The Scratch Orchestra emerged out of Cardew’s composition class at Morley College in London in 1969. A performing group playing experimental and improvised music in multifarious situations, it turned to Marxist thought after an initial anarchic and fragmental period. Inspired by the theoretical works of Mao Zedong and the Chinese revolution, Cardew submitted his own early work, and the avant-garde in general, to vehement criticism, both in his public pronouncements and his book of essays Stockhausen Serves Imperialism (1974). He discontinued playing with AMM and renounced indeterminate music, turning to a conventional musical language, to tonality, and to the creation of a music that he judged could serve the political movement he espoused. He was engaged in intensive political activity: composing, performing, touring (e.g. in Ireland in support of the Republican cause), organising, lecturing, analysing and discussing with comrades, and demonstrating on the streets (for which he was arrested and imprisoned) against fascism and racism.

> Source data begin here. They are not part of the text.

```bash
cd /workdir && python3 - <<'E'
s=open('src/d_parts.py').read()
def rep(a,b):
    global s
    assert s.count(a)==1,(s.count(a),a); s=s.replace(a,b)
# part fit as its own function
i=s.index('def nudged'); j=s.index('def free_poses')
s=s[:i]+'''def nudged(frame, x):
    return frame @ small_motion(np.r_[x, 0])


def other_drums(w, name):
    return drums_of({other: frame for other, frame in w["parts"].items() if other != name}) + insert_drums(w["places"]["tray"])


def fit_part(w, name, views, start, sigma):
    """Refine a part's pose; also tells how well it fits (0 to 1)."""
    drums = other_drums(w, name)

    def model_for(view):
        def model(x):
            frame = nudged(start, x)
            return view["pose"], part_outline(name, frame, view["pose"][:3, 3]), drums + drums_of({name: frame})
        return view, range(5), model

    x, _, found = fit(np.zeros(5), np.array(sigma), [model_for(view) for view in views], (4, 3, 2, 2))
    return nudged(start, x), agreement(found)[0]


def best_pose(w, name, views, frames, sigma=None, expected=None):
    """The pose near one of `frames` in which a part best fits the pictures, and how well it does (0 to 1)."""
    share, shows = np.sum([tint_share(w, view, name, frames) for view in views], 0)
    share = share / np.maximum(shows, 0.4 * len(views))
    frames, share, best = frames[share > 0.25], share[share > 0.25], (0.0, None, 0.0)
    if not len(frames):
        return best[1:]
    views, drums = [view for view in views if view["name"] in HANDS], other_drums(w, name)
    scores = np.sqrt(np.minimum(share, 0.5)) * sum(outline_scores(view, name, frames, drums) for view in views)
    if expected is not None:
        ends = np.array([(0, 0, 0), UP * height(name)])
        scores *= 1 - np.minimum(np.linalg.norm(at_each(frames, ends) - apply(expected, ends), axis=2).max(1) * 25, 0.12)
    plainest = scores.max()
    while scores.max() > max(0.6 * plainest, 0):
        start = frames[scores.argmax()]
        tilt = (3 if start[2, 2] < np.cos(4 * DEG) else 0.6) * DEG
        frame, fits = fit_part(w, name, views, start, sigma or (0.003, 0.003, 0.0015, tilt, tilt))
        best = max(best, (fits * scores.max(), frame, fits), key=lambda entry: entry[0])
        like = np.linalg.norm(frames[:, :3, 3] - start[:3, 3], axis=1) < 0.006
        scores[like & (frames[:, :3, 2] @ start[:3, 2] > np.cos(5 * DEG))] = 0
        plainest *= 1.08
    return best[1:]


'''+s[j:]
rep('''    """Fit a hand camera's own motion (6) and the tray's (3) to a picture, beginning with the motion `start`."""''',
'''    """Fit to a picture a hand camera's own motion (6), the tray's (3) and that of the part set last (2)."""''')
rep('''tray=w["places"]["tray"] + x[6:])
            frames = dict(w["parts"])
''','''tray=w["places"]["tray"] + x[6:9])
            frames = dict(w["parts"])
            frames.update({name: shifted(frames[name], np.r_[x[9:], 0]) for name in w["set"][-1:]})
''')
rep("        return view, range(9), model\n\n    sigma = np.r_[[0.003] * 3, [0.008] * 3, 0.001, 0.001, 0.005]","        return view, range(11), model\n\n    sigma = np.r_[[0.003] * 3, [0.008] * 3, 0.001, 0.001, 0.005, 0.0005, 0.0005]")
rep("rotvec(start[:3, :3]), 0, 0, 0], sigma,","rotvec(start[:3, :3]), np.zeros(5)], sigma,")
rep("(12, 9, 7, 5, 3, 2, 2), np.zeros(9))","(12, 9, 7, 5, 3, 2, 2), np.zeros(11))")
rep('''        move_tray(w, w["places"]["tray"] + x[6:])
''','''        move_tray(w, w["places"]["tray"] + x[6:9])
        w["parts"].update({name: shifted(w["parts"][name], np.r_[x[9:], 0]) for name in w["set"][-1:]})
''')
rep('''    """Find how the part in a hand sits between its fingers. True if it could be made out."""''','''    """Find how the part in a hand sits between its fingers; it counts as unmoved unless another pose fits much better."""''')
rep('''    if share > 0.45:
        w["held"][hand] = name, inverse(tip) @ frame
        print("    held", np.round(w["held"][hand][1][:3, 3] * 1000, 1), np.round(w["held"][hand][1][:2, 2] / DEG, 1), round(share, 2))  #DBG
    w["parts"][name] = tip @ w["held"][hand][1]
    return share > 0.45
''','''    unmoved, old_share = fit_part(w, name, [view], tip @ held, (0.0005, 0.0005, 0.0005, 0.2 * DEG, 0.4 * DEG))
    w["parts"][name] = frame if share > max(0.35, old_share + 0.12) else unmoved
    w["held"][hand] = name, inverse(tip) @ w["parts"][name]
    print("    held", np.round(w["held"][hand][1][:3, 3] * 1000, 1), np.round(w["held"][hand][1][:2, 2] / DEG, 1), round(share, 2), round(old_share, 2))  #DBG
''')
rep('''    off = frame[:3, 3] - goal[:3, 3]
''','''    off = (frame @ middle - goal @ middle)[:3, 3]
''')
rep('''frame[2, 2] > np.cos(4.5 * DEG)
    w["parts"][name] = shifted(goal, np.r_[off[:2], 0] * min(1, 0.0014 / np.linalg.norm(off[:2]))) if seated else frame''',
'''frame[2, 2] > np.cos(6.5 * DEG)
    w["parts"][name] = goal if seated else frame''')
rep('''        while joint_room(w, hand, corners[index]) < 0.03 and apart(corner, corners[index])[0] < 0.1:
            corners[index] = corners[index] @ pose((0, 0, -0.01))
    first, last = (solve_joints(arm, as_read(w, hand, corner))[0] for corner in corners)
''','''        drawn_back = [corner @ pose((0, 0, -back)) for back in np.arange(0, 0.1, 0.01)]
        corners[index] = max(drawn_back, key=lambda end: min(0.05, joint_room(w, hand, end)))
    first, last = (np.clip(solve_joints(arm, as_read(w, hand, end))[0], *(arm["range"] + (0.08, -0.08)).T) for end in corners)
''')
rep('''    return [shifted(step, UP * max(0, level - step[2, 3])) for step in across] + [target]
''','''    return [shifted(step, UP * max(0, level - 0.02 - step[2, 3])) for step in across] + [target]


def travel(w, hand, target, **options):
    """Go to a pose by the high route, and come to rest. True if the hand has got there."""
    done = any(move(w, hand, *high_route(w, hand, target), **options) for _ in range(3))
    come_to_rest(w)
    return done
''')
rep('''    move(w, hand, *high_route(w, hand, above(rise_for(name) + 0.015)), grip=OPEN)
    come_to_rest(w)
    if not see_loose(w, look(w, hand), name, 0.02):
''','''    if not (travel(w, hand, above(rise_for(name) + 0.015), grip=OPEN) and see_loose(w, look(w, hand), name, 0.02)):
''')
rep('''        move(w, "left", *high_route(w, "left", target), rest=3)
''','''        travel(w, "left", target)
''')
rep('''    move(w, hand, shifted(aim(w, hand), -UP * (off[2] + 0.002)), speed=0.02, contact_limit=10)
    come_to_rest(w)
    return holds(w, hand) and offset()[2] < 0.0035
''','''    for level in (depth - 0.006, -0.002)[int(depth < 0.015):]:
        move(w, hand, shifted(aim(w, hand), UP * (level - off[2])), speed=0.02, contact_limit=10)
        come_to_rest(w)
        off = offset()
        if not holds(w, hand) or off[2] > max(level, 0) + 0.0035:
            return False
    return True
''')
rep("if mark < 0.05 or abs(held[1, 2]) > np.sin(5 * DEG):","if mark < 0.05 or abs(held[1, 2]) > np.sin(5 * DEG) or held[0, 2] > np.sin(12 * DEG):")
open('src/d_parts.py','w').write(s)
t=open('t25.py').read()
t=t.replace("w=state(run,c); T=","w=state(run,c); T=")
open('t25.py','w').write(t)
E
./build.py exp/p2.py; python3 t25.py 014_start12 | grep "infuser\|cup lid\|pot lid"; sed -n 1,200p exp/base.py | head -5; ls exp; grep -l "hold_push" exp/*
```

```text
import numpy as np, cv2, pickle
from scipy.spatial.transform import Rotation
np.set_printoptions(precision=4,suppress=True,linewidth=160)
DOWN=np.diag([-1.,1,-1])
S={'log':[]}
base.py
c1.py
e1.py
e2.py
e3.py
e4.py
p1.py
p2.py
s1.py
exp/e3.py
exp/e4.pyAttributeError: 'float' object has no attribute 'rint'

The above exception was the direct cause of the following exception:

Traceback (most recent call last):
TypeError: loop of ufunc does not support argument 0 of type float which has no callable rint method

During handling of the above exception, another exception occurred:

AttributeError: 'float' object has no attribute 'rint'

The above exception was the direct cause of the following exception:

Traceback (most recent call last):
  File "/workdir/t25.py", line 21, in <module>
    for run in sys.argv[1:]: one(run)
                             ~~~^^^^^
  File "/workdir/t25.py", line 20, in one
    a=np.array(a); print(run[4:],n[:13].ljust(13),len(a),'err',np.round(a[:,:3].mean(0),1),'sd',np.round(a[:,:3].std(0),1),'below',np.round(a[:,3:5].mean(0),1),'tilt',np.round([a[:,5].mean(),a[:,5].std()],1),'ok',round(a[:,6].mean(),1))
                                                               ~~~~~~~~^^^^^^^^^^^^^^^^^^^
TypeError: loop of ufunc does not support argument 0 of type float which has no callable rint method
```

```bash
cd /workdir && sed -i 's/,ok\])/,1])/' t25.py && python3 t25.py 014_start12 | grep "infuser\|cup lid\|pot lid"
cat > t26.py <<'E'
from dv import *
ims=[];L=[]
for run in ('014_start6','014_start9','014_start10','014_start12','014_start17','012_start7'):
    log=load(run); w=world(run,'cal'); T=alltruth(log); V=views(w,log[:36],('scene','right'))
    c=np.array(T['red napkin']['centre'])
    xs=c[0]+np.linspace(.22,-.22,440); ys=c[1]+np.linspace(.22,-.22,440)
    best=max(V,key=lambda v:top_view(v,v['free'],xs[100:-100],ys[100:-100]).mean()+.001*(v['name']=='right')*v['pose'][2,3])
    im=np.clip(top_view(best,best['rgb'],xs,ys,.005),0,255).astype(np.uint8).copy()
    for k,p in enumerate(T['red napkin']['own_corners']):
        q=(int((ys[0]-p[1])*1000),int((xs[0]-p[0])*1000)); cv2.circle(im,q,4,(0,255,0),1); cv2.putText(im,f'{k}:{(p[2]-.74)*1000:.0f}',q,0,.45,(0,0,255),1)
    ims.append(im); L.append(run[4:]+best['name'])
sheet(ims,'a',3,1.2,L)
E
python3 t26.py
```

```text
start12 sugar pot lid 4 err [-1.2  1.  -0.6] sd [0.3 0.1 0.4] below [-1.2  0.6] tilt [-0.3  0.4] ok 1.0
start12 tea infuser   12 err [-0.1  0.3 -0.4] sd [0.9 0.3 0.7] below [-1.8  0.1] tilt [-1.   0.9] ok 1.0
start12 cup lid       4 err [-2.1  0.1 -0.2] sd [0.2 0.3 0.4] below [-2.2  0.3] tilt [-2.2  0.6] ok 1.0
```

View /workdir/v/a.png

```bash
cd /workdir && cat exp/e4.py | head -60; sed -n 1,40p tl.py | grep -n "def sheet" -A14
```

He wrote a number of instrumental works, mainly for piano solo, but the majority of his compositions in the last decade were political songs for specific occasions.
Selected works: Three Rhythmic Pieces for trumpet and piano (1955), String Trio no. 1 and 2 (1955–56), Why Cannot The Ear Be Closed to Its Own Destruction for voice and piano (1957), Three Piano Sonatas (1955–58), Two Books of Study for Pianists for two pianos (1958), Octet (1959), Arrangement for orchestra (1960), Autumn ’60 for large ensemble (1960), February Pieces for piano (1959–61), Ah Thel for choir (1963), Material for any harmonic instruments (1964), Bun no. 2 for orchestra (1964), Memories of You for piano (1964), Solo With Accompaniment for any instruments (1964), Three Winter Potatoes for piano (1961– 65), Bun no. 1 for orchestra (1965), Treatise for undetermined forces (1963–67), Sextet – The Tiger’s Mind for undetermined forces (1967), Schooltime Compositions for undetermined forces (1968), Schooltime Special for undetermined forces (1968), The Great Learning for various performers (1968–70), The East is Red for violin and piano (1972), Piano Album 1973, Piano Album 1974, Thälmann Variations for piano (1974), Vietnam Sonata for piano (1975), Workers’ Song for violin (1978), We Sing for the Future for piano (1981), Boolavogue for two pianos (1981), Political Songs (1971–81).